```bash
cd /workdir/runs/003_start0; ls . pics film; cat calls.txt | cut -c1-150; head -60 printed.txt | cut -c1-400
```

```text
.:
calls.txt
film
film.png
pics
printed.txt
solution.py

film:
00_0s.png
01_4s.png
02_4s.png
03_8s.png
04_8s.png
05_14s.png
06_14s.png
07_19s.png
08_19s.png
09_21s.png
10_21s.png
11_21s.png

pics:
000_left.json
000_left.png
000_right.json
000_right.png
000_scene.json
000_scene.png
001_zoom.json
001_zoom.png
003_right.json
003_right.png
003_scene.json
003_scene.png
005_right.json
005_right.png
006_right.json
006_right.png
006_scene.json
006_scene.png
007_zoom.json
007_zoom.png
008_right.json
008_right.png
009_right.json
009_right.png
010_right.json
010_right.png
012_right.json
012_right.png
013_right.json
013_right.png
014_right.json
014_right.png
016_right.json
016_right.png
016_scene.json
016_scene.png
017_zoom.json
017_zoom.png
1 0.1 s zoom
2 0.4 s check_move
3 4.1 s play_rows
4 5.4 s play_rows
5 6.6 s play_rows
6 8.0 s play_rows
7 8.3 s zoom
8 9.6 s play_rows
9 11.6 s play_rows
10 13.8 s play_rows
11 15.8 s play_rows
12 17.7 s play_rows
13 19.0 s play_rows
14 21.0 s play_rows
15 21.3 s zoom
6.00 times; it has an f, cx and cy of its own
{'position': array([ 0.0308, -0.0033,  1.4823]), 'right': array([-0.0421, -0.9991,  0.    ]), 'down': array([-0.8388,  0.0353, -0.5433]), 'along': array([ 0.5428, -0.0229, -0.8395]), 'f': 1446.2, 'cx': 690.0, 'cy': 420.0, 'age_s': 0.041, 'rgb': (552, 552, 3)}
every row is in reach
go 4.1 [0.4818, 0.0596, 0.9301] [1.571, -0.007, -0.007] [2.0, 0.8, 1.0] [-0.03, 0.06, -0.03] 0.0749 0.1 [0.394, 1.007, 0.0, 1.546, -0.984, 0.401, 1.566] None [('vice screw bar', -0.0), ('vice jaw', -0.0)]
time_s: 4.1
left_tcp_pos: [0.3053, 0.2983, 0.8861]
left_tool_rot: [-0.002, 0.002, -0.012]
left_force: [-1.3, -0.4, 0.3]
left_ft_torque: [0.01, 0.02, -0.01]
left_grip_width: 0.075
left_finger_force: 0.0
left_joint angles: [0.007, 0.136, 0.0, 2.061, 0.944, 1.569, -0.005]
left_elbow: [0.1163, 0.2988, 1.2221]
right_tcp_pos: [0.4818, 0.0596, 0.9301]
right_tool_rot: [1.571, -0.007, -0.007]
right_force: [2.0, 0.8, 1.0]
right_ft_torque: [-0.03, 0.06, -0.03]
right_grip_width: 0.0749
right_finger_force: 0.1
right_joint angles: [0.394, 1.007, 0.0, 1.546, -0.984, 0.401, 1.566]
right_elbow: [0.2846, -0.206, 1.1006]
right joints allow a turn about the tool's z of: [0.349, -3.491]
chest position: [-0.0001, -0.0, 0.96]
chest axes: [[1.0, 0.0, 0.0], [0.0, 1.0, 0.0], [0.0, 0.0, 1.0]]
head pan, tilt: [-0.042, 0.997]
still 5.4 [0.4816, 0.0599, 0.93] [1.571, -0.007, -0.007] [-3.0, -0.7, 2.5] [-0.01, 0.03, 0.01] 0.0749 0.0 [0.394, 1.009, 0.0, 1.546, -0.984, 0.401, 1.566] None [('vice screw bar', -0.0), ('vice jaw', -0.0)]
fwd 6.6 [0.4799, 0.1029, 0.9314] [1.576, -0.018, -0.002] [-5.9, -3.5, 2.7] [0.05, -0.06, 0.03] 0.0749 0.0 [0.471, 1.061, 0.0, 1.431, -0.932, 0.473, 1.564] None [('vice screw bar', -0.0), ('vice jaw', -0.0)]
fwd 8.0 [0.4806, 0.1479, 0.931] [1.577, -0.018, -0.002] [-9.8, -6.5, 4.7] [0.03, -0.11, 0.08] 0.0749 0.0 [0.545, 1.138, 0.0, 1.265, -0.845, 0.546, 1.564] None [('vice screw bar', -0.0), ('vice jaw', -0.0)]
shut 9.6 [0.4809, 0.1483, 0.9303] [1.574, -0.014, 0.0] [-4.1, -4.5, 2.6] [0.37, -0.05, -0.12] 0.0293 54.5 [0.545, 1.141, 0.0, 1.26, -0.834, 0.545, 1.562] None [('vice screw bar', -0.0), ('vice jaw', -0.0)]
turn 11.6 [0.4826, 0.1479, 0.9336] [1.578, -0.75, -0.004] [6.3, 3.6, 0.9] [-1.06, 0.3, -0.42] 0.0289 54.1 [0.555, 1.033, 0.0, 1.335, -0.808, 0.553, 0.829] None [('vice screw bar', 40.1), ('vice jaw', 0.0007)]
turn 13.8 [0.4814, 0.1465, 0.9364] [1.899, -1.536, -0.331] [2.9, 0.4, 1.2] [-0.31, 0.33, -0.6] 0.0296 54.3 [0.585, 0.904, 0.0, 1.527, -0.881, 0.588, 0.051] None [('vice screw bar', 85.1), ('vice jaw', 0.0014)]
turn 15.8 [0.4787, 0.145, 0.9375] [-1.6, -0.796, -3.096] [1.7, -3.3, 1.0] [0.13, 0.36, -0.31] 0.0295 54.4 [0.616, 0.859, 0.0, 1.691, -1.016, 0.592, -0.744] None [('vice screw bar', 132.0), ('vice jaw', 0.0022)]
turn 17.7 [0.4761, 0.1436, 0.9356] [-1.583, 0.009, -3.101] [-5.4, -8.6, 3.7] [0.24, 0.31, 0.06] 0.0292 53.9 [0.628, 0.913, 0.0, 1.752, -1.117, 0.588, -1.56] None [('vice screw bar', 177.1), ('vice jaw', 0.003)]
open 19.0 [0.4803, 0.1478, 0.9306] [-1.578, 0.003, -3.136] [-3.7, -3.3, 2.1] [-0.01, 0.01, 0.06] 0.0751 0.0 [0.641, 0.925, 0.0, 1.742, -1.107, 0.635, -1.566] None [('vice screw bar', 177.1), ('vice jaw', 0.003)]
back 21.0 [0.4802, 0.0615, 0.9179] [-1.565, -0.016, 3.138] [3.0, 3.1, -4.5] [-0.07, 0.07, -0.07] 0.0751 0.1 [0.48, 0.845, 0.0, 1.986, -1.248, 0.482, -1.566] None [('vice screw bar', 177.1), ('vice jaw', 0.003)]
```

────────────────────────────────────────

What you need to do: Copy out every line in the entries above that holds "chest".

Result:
chest position: [-0.0001, -0.0, 0.96]
chest axes: [[1.0, 0.0, 0.0], [0.0, 1.0, 0.0], [0.0, 0.0, 1.0]]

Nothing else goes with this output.